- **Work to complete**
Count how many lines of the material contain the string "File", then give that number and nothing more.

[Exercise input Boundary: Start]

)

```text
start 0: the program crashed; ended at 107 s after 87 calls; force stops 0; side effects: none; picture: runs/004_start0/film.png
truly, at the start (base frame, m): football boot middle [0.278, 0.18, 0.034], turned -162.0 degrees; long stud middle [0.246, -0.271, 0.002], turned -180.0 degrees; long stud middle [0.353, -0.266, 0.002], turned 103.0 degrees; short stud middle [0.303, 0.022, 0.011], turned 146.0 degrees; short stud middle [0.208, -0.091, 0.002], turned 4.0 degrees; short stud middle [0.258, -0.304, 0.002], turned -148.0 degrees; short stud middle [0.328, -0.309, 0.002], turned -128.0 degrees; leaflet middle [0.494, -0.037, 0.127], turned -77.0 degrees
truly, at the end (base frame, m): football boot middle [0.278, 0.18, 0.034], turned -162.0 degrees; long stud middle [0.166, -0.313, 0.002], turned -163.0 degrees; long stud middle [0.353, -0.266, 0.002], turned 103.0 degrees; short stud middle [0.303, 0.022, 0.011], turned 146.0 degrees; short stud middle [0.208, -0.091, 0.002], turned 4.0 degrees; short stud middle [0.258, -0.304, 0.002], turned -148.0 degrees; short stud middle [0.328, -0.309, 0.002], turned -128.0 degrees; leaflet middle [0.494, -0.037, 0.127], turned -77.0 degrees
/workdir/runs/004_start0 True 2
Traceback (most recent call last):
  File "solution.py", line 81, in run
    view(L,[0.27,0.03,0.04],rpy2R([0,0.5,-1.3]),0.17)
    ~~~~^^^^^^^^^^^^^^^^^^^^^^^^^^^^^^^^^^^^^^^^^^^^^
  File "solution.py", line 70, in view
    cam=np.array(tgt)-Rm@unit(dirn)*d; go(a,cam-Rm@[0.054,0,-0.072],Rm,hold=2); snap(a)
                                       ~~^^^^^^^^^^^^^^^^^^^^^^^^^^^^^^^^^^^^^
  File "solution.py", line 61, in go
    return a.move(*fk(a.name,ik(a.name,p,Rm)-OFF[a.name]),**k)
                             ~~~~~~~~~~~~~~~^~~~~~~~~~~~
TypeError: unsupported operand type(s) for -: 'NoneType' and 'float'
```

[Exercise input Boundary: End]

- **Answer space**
3